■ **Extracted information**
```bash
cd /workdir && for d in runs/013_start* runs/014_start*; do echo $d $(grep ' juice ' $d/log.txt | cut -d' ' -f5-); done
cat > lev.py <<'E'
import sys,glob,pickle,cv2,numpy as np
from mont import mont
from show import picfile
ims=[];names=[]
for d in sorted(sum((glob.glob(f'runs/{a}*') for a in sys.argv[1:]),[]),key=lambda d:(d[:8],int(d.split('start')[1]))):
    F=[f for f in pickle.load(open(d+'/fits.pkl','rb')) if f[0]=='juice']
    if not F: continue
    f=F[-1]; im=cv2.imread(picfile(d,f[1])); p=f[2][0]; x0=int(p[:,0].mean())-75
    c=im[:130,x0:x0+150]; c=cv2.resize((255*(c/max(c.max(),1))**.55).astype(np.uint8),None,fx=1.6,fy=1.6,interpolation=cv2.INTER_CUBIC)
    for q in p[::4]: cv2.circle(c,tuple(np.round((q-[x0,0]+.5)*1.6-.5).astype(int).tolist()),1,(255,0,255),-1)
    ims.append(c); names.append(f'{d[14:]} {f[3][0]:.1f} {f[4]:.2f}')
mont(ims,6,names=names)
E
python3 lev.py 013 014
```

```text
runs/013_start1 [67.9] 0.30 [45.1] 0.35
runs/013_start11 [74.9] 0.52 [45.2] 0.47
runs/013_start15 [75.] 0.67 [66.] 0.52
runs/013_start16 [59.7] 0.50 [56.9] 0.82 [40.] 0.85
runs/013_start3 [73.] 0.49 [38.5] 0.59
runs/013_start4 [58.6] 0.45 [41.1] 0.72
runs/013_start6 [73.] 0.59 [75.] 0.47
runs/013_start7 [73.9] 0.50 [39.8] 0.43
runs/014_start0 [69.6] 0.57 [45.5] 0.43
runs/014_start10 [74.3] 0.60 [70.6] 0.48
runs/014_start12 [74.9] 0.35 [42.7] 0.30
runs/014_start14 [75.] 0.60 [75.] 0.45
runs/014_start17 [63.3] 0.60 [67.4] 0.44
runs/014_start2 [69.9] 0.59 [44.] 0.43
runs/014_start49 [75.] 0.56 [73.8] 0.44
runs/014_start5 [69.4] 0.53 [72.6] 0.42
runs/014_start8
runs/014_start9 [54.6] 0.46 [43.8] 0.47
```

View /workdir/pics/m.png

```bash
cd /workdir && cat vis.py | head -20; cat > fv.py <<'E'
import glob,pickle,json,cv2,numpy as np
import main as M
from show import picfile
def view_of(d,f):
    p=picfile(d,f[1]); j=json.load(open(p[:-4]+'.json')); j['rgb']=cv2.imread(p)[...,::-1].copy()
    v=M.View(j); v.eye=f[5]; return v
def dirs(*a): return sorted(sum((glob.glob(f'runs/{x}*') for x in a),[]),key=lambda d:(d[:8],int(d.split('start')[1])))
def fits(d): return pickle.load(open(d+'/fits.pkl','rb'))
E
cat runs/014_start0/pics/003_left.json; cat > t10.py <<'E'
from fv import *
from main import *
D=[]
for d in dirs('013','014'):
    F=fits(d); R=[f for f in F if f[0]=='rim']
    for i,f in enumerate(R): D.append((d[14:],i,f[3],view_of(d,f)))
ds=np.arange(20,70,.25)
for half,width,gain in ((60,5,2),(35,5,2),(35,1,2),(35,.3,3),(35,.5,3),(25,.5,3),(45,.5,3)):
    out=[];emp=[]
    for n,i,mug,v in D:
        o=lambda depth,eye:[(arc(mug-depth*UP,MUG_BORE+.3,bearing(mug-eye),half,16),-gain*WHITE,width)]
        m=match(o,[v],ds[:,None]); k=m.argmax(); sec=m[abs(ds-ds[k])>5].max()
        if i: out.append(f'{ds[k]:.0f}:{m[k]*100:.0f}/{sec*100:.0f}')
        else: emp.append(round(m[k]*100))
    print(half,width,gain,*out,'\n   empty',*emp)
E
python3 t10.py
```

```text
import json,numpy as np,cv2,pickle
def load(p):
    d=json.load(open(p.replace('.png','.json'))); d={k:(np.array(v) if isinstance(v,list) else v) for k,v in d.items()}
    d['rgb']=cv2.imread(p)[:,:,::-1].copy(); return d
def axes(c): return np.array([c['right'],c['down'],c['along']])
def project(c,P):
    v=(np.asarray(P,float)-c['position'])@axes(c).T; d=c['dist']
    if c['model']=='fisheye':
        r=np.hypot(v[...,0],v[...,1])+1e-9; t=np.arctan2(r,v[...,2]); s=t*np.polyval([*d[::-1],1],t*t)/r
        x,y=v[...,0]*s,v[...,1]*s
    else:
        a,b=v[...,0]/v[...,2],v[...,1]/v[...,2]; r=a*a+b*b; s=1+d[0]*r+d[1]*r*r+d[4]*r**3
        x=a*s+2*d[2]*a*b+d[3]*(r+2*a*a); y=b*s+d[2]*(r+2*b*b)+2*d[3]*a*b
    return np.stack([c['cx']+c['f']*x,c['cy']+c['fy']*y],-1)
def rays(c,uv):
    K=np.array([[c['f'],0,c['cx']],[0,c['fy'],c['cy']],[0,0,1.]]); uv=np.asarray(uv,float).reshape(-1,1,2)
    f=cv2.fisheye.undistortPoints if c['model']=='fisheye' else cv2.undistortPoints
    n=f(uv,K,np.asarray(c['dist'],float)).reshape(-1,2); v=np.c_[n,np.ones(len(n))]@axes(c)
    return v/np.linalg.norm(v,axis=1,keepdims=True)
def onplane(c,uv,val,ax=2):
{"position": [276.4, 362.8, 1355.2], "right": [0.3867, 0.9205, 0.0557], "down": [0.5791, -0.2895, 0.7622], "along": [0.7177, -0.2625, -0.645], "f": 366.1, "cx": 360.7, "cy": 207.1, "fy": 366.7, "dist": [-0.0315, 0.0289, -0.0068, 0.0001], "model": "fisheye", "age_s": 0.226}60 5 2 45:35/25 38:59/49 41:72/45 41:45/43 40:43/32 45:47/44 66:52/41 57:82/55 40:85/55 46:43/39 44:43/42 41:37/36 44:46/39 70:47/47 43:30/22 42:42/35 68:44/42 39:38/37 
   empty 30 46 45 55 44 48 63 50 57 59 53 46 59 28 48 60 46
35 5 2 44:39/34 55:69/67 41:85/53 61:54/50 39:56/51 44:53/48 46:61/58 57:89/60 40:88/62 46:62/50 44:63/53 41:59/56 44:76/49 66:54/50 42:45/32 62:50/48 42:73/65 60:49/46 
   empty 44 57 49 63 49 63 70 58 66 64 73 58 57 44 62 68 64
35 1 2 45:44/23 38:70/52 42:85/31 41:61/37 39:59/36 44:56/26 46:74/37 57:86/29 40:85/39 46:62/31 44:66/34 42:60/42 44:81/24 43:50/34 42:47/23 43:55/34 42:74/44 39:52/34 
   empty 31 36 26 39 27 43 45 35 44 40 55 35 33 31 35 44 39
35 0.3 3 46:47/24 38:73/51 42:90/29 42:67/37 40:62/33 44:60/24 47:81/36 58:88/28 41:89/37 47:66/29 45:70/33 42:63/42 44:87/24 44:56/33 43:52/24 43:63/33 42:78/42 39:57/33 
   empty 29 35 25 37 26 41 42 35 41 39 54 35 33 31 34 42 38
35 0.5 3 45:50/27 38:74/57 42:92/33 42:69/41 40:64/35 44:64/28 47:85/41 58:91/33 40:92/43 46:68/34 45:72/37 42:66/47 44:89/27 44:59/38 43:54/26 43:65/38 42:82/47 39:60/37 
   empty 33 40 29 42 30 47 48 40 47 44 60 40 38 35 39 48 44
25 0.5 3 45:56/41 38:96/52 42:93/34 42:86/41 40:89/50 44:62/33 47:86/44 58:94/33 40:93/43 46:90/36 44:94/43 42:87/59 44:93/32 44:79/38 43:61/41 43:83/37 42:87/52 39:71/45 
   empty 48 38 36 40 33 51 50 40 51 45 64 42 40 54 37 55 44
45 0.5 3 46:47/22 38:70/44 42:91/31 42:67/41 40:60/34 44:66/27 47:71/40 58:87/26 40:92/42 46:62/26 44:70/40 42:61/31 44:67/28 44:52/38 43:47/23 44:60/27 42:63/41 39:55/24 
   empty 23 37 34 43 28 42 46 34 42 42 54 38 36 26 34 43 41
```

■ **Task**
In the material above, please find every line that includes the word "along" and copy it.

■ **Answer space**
def axes(c): return np.array([c['right'],c['down'],c['along']])
{"position": [276.4, 362.8, 1355.2], "right": [0.3867, 0.9205, 0.0557], "down": [0.5791, -0.2895, 0.7622], "along": [0.7177, -0.2625, -0.645], "f": 366.1, "cx": 360.7, "cy": 207.1, "fy": 366.7, "dist": [-0.0315, 0.0289, -0.0068, 0.0001], "model": "fisheye", "age_s": 0.226}60 5 2 45:35/25 38:59/49 41:72/45 41:45/43 40:43/32 45:47/44 66:52/41 57:82/55 40:85/55 46:43/39 44:43/42 41:37/36 44:46/39 70:47/47 43:30/22 42:42/35 68:44/42 39:38/37 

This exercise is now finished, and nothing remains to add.